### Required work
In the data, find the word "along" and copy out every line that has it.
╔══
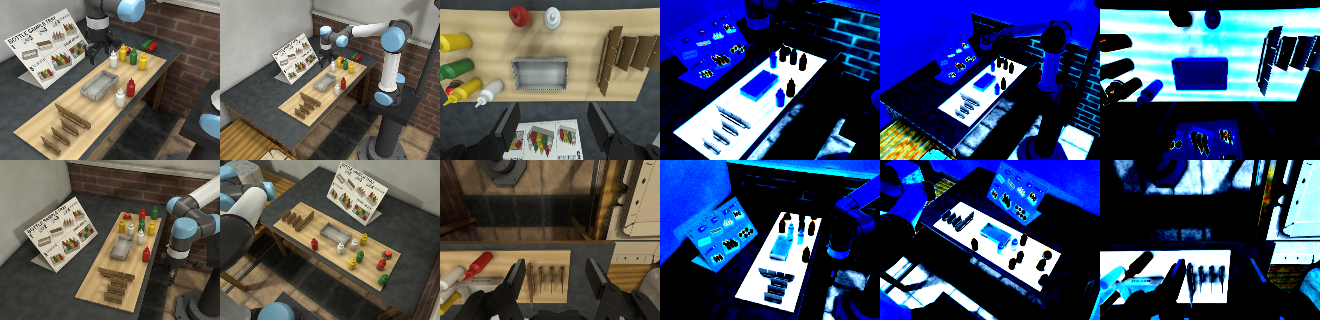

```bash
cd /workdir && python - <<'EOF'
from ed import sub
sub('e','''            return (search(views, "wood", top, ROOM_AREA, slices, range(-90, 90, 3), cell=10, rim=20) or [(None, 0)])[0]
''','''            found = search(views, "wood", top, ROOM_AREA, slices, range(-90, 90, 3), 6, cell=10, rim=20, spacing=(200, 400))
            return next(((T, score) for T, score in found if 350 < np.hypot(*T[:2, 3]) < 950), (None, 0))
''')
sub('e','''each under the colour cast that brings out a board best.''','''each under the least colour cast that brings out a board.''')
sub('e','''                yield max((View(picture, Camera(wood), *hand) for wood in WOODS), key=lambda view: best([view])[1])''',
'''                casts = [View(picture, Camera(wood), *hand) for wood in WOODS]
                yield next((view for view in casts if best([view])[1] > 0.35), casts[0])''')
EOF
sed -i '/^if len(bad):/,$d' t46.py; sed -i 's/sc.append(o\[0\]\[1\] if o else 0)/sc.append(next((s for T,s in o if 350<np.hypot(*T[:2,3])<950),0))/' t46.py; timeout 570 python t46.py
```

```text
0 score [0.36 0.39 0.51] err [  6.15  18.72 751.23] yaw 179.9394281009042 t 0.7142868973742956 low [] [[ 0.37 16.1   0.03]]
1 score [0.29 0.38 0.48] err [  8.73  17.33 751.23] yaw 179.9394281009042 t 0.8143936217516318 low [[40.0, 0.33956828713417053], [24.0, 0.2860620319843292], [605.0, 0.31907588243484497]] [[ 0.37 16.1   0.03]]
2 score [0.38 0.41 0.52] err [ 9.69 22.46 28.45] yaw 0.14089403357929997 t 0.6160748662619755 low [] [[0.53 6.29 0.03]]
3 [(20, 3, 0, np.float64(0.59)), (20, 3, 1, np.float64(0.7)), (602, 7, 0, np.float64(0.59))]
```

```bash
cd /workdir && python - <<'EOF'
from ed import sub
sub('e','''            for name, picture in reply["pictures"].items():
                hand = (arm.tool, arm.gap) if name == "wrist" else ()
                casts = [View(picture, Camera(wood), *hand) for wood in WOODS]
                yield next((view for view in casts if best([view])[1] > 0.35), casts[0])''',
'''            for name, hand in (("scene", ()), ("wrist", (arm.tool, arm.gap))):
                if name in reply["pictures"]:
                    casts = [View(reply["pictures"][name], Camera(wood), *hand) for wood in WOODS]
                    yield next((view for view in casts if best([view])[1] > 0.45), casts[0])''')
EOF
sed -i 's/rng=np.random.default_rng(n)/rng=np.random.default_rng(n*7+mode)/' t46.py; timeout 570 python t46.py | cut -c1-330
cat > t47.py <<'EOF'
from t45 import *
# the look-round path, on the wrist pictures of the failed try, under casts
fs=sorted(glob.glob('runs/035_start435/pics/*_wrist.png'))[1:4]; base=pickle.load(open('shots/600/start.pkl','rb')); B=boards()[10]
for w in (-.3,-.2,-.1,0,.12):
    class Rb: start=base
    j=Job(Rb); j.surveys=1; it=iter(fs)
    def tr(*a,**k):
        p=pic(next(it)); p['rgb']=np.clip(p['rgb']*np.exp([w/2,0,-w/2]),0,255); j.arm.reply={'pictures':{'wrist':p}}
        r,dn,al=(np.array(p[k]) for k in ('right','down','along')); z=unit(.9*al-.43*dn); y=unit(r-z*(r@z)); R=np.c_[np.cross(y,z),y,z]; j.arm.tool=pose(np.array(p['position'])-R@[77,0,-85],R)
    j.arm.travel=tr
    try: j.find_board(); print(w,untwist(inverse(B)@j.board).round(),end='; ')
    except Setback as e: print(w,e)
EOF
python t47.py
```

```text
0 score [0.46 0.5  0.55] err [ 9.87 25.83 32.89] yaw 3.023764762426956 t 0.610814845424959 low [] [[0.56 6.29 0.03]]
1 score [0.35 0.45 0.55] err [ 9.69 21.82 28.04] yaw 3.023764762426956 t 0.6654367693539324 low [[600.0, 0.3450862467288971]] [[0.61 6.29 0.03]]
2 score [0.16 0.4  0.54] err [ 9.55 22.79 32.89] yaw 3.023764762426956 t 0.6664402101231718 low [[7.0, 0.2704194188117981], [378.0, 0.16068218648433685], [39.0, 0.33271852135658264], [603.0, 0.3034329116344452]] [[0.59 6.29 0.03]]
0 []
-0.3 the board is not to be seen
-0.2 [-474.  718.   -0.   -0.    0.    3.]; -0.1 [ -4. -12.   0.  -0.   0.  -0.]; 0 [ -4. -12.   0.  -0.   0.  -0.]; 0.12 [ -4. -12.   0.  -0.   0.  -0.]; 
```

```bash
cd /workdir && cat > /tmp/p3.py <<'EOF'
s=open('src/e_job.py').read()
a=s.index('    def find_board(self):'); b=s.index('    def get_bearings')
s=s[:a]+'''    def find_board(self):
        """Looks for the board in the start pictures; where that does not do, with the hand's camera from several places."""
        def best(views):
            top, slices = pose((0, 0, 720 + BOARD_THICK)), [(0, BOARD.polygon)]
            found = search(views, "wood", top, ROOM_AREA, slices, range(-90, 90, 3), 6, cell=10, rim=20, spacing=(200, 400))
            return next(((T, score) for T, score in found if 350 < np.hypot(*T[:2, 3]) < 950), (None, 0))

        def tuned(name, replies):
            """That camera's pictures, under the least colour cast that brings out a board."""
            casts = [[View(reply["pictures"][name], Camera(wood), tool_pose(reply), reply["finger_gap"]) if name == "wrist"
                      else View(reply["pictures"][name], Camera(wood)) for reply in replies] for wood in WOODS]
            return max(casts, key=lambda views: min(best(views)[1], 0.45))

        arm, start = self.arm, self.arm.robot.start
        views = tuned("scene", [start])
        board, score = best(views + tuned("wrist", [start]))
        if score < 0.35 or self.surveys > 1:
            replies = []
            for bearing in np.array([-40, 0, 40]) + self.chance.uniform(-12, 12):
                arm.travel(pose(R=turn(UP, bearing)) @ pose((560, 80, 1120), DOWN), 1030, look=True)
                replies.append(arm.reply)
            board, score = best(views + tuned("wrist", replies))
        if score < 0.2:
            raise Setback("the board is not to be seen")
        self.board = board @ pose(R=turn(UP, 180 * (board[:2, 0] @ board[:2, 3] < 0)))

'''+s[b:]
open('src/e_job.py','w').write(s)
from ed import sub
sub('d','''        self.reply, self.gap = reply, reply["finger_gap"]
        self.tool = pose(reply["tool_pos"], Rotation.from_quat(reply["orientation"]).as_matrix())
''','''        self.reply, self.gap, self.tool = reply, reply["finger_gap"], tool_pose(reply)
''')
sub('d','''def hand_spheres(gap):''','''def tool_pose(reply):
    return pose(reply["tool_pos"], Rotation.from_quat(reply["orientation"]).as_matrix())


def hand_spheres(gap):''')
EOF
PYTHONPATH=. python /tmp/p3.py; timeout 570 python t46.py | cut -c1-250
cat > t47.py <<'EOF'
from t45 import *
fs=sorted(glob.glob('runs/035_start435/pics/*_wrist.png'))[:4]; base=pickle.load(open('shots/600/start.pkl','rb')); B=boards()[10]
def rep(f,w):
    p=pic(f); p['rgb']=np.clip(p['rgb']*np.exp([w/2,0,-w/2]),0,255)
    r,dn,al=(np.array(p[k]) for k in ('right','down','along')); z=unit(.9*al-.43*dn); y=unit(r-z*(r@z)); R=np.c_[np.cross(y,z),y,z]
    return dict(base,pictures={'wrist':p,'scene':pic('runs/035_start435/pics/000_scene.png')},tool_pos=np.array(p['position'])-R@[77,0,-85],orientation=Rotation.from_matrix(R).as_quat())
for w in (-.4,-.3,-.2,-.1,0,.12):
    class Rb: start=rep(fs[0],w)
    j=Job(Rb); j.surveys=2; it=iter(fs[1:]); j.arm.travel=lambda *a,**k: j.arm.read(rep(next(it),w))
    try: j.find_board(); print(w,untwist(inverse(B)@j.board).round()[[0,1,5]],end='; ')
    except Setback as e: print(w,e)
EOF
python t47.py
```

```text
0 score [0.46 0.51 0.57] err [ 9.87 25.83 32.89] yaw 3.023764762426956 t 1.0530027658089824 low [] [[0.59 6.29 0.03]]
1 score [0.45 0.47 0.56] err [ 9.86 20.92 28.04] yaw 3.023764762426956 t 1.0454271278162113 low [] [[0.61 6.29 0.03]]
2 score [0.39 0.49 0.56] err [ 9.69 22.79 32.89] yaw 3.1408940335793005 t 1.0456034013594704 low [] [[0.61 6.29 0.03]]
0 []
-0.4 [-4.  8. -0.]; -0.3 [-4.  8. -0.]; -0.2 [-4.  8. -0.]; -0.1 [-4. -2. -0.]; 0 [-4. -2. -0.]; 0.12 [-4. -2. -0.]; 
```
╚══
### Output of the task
        r,dn,al=(np.array(p[k]) for k in ('right','down','along')); z=unit(.9*al-.43*dn); y=unit(r-z*(r@z)); R=np.c_[np.cross(y,z),y,z]; j.arm.tool=pose(np.array(p['position'])-R@[77,0,-85],R)
    r,dn,al=(np.array(p[k]) for k in ('right','down','along')); z=unit(.9*al-.43*dn); y=unit(r-z*(r@z)); R=np.c_[np.cross(y,z),y,z]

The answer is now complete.